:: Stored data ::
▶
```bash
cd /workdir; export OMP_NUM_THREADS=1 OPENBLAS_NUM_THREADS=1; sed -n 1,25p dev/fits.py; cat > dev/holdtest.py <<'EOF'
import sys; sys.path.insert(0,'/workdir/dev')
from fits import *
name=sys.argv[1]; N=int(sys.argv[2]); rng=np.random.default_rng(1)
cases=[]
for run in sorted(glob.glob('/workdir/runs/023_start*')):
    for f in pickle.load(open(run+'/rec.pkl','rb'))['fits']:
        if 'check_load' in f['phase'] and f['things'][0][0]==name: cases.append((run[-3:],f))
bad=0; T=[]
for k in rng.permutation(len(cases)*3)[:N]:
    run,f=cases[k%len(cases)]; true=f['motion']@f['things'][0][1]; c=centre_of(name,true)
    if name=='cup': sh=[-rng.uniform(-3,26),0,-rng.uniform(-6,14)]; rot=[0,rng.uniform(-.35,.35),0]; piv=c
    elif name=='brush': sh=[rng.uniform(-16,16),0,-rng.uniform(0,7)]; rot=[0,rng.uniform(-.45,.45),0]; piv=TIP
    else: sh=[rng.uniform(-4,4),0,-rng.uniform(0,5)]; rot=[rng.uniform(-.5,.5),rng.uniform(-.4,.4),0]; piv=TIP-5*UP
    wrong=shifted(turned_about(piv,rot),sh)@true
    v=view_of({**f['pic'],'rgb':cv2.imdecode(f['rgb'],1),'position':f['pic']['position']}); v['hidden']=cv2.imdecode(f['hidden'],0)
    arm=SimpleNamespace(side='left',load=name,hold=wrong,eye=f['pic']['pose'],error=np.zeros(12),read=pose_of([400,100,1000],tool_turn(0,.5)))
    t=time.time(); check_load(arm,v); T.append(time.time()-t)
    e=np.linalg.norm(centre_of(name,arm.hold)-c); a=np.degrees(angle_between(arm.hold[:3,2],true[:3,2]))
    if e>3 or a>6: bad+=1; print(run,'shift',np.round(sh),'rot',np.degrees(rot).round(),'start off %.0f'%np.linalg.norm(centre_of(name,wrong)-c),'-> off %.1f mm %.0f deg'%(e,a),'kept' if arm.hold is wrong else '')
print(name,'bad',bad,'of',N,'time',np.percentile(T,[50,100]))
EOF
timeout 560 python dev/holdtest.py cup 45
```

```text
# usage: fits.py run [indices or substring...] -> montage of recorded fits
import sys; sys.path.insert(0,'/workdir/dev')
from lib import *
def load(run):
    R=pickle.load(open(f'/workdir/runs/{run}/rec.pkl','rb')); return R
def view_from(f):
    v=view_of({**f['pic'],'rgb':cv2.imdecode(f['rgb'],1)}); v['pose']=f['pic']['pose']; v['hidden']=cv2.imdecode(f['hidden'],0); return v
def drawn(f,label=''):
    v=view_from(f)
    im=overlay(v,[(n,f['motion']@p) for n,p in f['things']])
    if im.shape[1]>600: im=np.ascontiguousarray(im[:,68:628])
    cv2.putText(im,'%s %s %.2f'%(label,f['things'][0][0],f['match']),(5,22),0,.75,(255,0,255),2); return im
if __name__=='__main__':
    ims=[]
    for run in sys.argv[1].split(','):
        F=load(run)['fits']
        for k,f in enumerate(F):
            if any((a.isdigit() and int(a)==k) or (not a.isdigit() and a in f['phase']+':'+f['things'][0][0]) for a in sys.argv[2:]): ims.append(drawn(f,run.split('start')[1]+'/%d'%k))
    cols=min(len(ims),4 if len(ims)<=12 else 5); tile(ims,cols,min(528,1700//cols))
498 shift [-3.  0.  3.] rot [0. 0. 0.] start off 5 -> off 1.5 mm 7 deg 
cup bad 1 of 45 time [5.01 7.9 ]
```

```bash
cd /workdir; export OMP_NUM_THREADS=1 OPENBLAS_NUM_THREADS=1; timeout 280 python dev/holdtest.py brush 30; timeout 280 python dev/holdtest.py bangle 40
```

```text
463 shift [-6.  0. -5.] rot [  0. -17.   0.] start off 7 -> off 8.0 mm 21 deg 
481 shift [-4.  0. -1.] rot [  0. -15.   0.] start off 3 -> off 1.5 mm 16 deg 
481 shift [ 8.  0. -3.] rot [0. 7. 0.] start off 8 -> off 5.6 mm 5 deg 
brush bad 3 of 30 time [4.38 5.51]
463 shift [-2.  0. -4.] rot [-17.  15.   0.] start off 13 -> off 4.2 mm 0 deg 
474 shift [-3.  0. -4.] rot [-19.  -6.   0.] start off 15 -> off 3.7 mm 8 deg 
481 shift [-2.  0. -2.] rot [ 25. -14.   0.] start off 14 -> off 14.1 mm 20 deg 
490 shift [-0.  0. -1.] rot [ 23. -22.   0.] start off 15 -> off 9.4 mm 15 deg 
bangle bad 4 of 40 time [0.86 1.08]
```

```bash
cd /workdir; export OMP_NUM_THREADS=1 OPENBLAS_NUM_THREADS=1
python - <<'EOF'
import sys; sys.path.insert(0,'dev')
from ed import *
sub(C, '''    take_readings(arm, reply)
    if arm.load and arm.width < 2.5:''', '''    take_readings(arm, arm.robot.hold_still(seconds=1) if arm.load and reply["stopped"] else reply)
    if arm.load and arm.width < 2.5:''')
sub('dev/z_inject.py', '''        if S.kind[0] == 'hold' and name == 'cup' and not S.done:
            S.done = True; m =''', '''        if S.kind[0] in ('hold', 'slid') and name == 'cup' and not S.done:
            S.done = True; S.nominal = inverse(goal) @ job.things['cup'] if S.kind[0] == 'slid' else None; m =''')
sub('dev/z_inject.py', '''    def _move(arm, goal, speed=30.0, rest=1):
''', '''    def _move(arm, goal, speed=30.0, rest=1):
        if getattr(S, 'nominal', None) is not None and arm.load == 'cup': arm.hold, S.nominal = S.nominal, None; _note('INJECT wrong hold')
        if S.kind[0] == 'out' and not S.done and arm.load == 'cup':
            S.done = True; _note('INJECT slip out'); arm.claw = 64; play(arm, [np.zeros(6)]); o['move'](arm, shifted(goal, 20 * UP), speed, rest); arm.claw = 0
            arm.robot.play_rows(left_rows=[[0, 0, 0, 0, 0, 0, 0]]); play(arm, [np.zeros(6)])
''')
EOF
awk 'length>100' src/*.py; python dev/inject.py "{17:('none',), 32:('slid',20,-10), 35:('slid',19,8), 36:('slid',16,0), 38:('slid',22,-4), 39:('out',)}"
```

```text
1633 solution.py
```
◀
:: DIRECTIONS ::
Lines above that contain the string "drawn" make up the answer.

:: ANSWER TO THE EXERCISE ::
def drawn(f,label=''):
            if any((a.isdigit() and int(a)==k) or (not a.isdigit() and a in f['phase']+':'+f['things'][0][0]) for a in sys.argv[2:]): ims.append(drawn(f,run.split('start')[1]+'/%d'%k))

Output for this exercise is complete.